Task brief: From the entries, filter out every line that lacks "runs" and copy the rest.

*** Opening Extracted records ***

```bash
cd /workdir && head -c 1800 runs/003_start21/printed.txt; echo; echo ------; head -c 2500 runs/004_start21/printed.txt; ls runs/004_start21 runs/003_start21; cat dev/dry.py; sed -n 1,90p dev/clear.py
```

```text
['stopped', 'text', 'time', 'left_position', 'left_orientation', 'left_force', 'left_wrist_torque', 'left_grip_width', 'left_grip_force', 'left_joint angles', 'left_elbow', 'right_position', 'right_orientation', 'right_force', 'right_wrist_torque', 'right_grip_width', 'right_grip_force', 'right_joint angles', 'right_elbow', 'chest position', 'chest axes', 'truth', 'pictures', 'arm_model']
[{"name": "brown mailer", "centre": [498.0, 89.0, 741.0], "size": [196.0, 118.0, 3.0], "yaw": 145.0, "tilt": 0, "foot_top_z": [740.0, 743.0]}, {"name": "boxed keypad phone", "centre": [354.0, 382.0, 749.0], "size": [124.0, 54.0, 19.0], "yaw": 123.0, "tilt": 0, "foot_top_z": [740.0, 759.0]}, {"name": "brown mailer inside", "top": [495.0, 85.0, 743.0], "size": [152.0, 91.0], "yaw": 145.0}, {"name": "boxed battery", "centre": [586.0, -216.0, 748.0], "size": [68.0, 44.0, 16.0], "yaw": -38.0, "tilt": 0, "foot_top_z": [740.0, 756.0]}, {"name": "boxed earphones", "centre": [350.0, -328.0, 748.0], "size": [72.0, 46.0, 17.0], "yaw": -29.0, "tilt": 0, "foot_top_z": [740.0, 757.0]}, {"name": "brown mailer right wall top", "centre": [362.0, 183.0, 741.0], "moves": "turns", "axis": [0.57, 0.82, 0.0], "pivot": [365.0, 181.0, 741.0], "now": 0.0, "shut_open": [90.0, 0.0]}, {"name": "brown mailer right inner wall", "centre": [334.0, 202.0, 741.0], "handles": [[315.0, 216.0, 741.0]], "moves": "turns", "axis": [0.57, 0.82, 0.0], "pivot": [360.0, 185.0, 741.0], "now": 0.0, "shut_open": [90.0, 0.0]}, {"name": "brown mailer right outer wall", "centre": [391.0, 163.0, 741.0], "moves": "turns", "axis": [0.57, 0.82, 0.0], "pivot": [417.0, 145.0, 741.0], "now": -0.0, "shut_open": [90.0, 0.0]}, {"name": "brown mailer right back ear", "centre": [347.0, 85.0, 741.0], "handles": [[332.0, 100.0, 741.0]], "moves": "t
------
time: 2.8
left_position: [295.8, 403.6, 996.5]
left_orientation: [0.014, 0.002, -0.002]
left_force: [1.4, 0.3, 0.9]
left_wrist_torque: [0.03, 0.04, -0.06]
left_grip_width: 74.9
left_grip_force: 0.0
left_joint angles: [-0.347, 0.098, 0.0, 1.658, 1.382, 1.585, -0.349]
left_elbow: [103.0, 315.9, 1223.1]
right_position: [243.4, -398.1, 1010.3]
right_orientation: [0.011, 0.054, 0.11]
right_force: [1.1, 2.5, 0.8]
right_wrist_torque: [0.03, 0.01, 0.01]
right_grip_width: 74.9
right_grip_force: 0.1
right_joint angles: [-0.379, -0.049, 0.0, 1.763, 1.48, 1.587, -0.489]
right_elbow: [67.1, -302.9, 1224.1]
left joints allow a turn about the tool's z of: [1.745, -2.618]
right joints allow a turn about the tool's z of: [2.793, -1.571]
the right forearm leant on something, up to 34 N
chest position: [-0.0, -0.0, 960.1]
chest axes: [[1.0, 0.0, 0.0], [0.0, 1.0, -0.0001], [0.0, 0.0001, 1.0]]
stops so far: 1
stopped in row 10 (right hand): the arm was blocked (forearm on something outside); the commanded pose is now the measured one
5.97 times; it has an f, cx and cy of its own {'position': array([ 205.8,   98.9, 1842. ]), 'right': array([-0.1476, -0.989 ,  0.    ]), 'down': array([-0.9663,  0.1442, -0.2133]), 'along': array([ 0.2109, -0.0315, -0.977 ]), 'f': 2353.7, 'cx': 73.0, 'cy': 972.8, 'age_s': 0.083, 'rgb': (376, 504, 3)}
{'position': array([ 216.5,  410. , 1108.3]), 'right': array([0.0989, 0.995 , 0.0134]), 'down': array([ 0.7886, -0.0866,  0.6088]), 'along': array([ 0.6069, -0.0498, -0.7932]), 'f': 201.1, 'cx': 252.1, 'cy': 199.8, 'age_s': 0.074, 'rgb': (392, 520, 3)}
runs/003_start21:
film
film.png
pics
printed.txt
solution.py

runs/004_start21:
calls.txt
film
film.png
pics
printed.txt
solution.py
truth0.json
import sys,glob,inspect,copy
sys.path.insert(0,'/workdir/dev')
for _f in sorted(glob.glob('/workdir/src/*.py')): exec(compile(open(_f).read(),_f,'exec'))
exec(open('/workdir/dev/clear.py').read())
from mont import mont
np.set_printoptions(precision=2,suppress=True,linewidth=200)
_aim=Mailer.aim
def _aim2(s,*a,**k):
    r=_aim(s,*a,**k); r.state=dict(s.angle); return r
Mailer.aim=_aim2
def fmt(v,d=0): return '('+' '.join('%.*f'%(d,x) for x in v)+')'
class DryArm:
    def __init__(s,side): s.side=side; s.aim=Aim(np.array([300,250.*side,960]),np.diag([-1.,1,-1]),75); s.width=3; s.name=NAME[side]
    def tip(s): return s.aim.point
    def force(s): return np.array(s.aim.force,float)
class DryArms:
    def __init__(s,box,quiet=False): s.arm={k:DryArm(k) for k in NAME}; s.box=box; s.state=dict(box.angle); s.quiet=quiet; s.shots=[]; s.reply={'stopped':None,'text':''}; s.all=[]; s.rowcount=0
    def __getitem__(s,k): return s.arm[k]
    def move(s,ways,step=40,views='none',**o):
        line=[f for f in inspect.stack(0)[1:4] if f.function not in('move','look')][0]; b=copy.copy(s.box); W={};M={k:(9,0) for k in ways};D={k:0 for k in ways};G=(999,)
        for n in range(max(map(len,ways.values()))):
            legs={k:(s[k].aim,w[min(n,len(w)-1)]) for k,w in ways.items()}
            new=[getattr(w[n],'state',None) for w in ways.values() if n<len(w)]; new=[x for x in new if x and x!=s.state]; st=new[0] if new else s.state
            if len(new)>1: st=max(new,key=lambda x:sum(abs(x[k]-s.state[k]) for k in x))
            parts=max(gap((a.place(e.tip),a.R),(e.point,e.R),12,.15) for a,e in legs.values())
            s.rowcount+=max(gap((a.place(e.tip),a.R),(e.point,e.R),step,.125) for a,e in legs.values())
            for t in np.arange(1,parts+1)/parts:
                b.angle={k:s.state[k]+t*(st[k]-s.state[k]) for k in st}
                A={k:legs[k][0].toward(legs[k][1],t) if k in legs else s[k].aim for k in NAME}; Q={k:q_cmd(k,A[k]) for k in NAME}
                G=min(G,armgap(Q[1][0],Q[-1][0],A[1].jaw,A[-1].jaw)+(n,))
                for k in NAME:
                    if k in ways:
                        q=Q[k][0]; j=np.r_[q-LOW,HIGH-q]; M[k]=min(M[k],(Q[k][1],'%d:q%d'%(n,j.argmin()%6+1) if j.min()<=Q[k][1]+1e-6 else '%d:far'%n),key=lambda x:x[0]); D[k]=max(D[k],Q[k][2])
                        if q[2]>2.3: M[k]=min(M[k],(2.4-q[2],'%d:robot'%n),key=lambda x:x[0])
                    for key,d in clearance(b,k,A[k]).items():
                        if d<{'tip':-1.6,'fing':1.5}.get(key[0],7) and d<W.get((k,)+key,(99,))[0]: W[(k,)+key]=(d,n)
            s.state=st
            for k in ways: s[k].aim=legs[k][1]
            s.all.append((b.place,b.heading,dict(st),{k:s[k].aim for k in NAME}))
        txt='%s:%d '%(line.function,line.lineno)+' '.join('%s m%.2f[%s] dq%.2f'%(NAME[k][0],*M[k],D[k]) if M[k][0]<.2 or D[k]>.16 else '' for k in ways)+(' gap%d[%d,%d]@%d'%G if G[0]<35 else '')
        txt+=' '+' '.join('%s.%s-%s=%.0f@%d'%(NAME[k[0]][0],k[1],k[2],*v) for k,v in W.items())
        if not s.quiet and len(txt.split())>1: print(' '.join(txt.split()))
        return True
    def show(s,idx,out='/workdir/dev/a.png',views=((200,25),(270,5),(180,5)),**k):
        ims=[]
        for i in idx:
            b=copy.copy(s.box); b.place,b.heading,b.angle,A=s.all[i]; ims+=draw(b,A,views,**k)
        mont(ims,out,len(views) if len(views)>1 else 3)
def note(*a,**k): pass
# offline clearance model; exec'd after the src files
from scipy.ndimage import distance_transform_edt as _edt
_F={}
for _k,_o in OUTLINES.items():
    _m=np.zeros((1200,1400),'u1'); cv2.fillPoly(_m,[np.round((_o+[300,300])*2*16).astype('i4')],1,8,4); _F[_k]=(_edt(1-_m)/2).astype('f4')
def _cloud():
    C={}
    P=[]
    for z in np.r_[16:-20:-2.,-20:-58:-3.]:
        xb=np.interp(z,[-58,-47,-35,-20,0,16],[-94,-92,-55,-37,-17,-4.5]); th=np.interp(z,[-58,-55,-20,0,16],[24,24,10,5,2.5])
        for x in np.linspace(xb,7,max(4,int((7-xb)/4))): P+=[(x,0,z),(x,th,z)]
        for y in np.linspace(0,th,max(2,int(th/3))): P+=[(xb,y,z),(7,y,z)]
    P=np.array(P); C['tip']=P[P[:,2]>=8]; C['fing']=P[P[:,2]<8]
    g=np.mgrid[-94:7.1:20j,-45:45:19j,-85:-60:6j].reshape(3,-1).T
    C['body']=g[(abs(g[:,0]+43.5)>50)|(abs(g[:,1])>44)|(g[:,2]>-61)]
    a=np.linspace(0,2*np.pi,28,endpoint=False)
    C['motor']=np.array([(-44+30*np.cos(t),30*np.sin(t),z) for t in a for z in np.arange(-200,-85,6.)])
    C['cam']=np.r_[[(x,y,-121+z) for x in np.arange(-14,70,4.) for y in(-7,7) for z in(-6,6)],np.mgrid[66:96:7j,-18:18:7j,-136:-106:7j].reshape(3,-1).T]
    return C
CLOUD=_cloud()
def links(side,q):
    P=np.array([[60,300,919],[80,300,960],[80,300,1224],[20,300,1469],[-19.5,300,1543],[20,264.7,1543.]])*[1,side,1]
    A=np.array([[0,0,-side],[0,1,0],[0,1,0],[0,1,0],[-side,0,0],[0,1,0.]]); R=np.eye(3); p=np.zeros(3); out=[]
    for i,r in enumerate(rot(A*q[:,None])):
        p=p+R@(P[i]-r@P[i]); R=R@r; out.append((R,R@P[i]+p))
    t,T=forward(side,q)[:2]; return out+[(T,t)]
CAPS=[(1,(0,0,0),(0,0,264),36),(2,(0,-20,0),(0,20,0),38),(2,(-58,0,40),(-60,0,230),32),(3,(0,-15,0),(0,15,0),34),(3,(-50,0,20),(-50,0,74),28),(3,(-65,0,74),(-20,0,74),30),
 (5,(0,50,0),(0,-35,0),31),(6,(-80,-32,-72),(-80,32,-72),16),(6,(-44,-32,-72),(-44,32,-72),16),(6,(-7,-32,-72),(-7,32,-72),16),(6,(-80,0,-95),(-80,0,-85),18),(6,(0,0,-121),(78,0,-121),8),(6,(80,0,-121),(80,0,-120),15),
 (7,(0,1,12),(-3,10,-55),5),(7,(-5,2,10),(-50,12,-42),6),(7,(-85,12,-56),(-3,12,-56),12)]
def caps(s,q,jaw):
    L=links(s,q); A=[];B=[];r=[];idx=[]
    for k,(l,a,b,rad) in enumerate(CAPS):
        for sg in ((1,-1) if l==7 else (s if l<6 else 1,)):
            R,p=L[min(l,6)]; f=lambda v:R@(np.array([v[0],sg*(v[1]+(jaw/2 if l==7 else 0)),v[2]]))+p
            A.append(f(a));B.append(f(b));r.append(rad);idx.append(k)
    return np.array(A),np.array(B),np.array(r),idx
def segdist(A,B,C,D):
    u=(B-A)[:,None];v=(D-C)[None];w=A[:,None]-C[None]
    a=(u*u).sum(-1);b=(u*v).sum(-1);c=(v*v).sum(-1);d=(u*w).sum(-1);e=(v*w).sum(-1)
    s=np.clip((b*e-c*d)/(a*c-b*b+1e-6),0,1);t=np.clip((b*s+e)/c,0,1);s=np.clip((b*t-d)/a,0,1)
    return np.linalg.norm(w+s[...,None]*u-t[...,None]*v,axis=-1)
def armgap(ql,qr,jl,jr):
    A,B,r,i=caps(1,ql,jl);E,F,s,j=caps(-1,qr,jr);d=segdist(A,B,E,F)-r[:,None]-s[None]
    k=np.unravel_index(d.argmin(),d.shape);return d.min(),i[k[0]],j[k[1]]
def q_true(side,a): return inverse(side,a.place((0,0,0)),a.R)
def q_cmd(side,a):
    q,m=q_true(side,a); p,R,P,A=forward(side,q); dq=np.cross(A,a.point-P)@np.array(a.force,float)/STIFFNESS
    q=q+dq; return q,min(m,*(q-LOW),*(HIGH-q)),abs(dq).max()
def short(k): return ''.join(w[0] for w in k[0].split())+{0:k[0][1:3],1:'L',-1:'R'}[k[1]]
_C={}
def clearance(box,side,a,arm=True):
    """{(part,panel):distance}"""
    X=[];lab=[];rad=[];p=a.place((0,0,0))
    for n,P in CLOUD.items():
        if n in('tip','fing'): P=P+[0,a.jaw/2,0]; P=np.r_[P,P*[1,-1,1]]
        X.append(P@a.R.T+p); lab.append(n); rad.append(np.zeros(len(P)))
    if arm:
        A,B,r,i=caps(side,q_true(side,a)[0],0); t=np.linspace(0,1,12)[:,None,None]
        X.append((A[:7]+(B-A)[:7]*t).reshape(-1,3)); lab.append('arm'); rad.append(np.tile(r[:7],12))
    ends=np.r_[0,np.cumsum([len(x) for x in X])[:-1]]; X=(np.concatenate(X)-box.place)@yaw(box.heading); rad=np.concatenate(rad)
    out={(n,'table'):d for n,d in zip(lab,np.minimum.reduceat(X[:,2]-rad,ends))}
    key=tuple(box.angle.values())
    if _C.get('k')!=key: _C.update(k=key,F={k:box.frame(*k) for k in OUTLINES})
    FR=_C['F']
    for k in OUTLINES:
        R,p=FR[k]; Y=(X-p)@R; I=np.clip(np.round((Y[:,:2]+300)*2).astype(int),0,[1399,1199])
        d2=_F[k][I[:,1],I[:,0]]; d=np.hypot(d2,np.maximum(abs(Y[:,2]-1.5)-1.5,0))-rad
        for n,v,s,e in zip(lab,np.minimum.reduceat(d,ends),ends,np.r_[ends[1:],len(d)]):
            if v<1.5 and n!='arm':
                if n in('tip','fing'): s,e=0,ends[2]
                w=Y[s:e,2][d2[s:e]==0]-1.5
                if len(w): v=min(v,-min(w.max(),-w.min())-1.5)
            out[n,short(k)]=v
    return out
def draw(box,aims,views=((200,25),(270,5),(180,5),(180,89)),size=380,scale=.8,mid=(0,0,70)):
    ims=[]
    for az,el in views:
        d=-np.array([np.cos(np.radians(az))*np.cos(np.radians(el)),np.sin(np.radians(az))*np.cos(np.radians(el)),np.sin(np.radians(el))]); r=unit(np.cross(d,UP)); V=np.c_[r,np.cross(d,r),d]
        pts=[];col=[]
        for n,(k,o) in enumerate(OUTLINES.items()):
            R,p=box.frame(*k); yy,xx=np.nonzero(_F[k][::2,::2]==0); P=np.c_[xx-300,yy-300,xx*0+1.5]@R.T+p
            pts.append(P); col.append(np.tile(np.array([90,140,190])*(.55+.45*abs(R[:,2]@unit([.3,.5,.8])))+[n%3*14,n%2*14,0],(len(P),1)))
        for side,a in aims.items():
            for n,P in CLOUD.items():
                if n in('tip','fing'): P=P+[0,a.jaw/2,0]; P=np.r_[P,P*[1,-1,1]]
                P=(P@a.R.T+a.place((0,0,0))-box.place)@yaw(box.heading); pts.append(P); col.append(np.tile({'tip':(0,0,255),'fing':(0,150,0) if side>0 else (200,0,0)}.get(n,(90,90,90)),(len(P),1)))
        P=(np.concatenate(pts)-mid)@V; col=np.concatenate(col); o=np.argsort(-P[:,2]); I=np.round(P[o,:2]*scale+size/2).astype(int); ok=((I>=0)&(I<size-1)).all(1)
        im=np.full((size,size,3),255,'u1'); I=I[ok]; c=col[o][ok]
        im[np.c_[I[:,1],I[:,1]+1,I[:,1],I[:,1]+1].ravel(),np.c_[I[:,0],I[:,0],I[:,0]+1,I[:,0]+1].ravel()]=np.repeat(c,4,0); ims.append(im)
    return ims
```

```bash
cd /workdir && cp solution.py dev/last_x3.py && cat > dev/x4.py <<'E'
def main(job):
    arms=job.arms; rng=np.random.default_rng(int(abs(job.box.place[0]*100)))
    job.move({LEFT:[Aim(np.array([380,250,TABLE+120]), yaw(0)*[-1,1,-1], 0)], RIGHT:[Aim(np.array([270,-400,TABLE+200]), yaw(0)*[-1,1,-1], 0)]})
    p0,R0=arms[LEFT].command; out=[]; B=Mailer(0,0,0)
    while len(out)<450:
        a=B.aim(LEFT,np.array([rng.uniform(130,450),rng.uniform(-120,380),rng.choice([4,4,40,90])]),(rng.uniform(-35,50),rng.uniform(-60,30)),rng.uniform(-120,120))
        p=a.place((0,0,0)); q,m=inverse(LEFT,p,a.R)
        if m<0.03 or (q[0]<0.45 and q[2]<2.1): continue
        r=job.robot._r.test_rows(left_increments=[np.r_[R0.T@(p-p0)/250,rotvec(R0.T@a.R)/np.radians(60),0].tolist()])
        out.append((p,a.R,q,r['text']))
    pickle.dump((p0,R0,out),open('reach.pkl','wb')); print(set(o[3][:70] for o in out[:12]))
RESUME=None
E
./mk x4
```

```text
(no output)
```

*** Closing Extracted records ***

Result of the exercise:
cd /workdir && head -c 1800 runs/003_start21/printed.txt; echo; echo ------; head -c 2500 runs/004_start21/printed.txt; ls runs/004_start21 runs/003_start21; cat dev/dry.py; sed -n 1,90p dev/clear.py
runs/003_start21:
runs/004_start21:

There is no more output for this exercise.